Y a un torero le pasa lo que le pasa, que si le dejan, elige. Si ya el gran Pedro Romero demandaba ‘toros negros de la parte de Andalucía’, para quitarse de enmedio la posibilidad de que le echasen los jijones de Villarrubia de los Ojos del Guadiana, los navarros, o del Raso del Portillo, pues qué decir de nuestros días en los que tenemos internet, wifi, tweet y todas esas cosas.
El hecho diferencial es que este torero cada vez que se anuncia pone en movimiento un formidable aparato compuesto por su cohorte de seguidores, con esa procesión laica que le sigue por todas partes y que a mí me recuerda al cortejo que montó la reina Doña Juana en pos del féretro de su esposo muerto, con los torillos que le convienen, con los compañeros que estima adecuados para que le arropen perfectamente por delante y por detrás y con una troupe de juglares para cantar sus hazañas. Véase la diferencia entre lo que pone éste y lo que ponen los demás. Y la pena de éste en esta feria de Abril que va paseando por pueblos y ciudades, es que aunque se las pongan como a Fernando VII, el hombre sigue sin rascar bola.

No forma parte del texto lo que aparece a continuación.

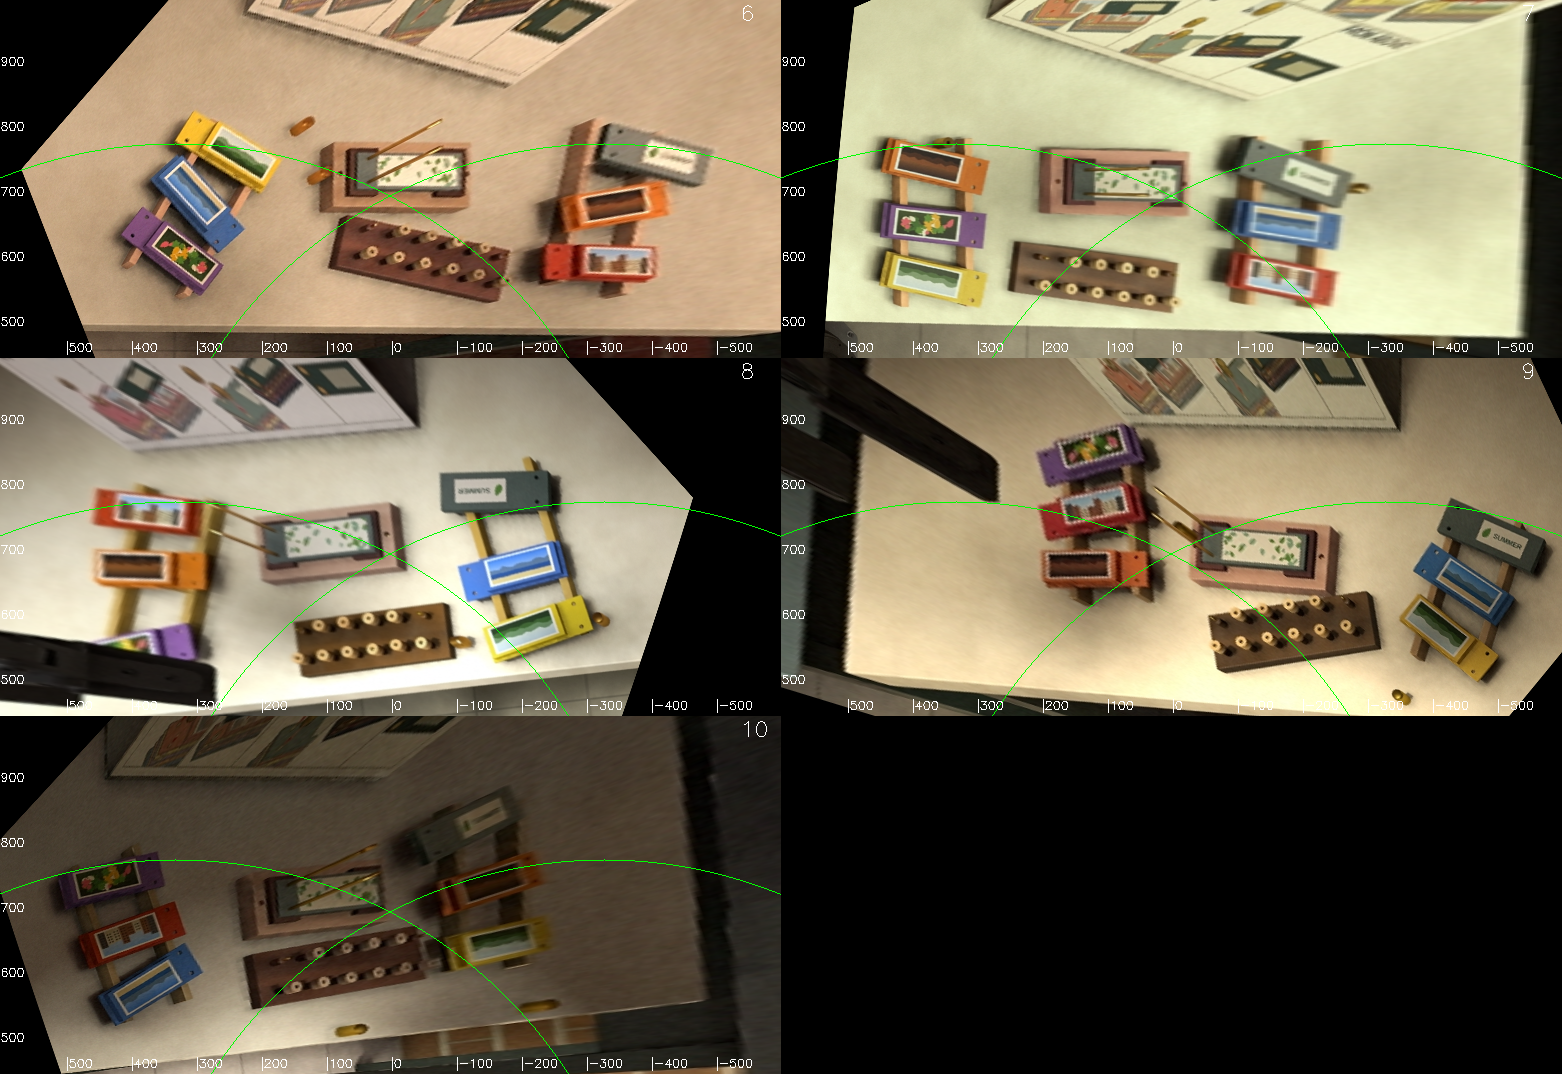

El otro día en Linares, lo mismo: triunfo para Curro Díaz y el Comandante de Puesto que se vuelve al cuartelillo con la cara un poco más agria, viendo cómo el Titanic éste tan falso que se han montado hace aguas. Llevamos seis comparecencias en las que siempre ha sido otro el que ha triunfado, en los términos en los que los cobistas del Pétreo de Galapagar entienden el triunfo. Seis decepciones para esos públicos que esperaban ver o la inmolación de un hombre sin apego al cuerpo o la transubstanciación del toreo, o el fin de los tiempos, o el acabose, ¡qué sé yo! Bueno, pues ni lo uno ni lo otro. Un tío, un torillo y las cosas que ruedan mejor o peor, como a todos. Y la temporada a su rollo, sin que las idas y venidas del pétreo levanten más interés que el de sus harekrisnas, las fuerzas vivas de las localidades en las que se anuncia y los hagiógrafos de turno.
A este José Tomás le pasa como a Sean Connery en ‘El hombre que pudo reinar’, que le han tomado por el hijo de Sikander, Alejandro Magno, venido del fondo de los tiempos; pero aquí sólo hay un hombre, y si sangra, y hemos visto su sangre, ya sabemos que su naturaleza no es divina.